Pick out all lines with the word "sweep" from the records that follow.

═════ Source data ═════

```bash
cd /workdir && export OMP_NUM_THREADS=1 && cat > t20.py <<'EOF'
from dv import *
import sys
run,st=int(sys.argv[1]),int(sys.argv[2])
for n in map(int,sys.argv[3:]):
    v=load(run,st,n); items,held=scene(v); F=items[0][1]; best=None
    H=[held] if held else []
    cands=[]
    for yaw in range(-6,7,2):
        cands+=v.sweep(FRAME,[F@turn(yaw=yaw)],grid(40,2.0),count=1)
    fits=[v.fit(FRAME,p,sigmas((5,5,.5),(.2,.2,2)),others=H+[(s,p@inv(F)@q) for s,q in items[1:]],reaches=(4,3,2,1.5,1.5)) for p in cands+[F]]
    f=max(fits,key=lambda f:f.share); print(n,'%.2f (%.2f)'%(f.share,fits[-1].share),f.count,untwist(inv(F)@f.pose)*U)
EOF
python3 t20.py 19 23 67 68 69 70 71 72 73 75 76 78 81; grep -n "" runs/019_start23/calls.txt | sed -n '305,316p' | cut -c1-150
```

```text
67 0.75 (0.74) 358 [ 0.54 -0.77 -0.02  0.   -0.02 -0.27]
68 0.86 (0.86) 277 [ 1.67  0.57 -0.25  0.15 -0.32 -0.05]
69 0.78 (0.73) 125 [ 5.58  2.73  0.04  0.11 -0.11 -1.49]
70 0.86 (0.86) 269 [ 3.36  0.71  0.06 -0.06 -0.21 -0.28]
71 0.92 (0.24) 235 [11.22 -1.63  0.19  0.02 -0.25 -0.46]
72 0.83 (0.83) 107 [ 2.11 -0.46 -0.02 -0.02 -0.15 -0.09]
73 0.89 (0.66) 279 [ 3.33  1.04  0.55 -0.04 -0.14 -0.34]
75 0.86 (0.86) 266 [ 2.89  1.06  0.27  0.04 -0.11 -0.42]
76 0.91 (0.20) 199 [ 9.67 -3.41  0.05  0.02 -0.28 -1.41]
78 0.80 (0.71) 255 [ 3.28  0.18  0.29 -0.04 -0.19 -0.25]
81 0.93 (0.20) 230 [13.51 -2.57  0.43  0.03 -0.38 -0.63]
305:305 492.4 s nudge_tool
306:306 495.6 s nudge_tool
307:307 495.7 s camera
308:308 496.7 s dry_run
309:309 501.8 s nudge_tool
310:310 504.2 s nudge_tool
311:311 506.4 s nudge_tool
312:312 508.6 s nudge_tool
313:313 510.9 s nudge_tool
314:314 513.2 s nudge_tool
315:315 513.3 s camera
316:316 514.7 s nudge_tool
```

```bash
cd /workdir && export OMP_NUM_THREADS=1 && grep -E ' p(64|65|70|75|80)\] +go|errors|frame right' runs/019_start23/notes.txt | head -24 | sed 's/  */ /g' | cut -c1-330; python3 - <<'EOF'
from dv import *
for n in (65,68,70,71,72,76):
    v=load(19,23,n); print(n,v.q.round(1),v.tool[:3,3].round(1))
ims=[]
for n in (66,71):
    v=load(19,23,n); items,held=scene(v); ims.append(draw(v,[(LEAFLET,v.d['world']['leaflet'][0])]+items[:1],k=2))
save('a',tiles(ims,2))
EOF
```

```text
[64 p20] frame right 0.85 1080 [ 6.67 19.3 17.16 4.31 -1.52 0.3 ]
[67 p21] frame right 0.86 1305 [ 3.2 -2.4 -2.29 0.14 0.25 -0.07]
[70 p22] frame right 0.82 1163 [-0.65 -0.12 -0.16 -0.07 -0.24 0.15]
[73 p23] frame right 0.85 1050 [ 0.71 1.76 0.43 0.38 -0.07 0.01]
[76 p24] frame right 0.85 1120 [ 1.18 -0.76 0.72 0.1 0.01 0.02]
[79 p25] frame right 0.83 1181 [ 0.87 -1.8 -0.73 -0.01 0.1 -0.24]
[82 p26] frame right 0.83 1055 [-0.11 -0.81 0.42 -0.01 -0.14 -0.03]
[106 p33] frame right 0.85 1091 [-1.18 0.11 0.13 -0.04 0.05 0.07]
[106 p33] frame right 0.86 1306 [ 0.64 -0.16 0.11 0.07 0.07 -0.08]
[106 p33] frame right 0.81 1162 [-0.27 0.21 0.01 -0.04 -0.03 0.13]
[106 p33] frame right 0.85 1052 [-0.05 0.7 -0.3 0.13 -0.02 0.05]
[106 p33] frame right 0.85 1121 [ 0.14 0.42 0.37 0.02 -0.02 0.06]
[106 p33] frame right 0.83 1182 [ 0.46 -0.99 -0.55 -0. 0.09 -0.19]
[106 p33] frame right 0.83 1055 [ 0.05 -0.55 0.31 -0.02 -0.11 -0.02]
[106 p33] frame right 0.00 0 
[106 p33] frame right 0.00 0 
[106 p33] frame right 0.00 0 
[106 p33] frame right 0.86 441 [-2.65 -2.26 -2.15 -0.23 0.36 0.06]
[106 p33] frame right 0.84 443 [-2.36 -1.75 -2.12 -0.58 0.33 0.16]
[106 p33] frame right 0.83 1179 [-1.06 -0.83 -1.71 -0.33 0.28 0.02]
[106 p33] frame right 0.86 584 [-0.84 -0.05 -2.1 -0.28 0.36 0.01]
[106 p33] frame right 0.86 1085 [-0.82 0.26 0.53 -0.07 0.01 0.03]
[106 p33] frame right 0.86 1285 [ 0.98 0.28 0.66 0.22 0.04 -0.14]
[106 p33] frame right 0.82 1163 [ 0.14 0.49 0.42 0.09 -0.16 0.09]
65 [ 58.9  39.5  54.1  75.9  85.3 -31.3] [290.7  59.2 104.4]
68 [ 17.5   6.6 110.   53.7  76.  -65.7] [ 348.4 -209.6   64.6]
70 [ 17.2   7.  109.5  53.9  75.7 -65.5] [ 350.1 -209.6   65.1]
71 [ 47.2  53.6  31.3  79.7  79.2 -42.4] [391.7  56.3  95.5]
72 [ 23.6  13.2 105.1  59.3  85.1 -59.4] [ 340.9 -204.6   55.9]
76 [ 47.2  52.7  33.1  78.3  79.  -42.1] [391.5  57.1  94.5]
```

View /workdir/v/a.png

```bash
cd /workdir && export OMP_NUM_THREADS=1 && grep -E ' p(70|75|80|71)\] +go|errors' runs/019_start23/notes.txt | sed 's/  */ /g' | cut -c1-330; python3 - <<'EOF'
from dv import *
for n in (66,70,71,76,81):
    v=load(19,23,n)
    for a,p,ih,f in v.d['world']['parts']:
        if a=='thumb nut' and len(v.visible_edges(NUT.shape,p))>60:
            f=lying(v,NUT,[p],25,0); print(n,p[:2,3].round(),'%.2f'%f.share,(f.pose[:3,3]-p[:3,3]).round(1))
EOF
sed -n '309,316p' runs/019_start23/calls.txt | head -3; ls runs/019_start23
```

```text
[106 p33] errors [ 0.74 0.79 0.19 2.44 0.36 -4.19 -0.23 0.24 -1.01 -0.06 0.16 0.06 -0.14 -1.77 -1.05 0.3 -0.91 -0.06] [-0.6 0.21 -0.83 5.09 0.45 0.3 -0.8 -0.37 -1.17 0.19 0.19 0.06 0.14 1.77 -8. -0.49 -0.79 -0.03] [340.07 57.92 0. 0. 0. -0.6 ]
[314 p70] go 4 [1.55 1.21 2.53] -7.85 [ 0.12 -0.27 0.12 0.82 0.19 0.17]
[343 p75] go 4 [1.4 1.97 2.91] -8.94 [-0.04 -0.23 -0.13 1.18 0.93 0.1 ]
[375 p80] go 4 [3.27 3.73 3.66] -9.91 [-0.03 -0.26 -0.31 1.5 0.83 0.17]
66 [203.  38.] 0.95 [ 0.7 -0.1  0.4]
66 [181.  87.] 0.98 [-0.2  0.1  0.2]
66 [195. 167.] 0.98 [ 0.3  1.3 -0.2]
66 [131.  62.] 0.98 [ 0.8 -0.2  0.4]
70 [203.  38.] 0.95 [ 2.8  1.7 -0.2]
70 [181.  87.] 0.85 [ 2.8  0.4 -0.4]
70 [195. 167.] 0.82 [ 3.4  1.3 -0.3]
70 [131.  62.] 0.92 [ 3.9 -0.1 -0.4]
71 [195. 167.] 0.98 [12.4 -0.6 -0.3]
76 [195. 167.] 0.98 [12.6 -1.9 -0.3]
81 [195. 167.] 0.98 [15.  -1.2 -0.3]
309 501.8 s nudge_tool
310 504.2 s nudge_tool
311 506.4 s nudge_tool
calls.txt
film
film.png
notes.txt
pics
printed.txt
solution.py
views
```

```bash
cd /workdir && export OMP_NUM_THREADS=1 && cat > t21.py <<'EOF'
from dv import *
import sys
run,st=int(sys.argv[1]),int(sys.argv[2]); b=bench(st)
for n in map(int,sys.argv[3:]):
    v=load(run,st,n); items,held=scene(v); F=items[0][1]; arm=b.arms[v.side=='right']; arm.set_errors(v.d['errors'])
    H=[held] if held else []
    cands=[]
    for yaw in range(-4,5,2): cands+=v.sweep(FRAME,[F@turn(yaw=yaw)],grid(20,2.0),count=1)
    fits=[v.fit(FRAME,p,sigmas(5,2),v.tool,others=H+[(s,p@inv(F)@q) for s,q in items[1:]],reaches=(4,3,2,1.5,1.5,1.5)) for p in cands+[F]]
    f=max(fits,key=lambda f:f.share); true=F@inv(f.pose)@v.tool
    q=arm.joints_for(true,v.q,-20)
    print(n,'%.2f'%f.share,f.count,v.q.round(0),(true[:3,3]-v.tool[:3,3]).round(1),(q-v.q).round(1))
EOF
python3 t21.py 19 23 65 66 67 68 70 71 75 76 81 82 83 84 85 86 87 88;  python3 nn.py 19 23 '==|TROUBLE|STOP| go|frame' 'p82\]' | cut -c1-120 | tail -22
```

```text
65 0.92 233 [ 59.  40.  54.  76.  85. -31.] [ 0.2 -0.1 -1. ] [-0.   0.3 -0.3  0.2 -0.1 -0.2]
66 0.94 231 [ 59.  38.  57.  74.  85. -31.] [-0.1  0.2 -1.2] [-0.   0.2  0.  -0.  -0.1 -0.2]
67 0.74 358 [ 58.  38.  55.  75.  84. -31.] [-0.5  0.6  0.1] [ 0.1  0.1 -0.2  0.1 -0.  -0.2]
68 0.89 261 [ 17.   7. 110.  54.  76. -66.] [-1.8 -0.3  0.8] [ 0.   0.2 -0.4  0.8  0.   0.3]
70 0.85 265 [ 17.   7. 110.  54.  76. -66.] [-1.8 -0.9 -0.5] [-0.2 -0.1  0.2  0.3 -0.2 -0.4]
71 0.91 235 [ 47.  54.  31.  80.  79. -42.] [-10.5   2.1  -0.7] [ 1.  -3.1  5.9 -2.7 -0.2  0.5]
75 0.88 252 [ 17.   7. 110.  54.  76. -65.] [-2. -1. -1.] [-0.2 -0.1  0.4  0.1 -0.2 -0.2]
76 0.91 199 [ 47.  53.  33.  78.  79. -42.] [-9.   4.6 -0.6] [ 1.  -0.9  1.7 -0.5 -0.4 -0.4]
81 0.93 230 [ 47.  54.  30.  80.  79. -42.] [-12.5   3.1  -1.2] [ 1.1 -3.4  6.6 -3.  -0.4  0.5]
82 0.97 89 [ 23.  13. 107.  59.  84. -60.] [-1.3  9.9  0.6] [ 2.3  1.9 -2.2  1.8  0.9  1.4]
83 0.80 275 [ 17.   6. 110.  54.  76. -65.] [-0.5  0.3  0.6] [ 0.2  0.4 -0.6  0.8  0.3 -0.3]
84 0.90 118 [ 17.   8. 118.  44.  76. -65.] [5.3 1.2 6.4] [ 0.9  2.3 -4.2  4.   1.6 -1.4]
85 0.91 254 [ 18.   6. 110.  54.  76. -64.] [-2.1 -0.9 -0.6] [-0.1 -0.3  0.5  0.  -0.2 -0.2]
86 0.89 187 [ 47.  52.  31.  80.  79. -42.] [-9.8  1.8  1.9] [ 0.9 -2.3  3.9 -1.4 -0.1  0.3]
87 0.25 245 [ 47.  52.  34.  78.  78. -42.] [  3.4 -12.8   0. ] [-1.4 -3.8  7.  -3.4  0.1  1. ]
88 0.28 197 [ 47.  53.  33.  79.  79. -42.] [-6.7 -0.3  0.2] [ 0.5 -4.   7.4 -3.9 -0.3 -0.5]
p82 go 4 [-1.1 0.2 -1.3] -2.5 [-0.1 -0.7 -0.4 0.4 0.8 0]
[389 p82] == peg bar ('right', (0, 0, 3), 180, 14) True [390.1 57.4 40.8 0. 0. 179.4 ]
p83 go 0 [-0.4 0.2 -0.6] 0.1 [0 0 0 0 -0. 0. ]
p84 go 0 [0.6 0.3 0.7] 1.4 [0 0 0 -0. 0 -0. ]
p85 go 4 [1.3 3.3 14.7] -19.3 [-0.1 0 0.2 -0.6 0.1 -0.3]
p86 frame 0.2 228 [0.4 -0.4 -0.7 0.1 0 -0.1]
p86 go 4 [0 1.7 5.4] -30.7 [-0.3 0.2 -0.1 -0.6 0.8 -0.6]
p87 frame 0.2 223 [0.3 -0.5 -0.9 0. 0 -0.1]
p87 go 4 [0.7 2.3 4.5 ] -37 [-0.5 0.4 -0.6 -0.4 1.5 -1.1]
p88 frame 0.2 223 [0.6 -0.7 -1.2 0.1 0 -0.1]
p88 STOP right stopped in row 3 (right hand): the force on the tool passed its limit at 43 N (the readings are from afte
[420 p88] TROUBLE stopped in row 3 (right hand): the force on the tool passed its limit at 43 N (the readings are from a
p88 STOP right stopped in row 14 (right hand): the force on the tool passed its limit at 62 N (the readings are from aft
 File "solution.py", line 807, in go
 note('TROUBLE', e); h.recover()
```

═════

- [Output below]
        cands+=v.sweep(FRAME,[F@turn(yaw=yaw)],grid(40,2.0),count=1)
    for yaw in range(-4,5,2): cands+=v.sweep(FRAME,[F@turn(yaw=yaw)],grid(20,2.0),count=1)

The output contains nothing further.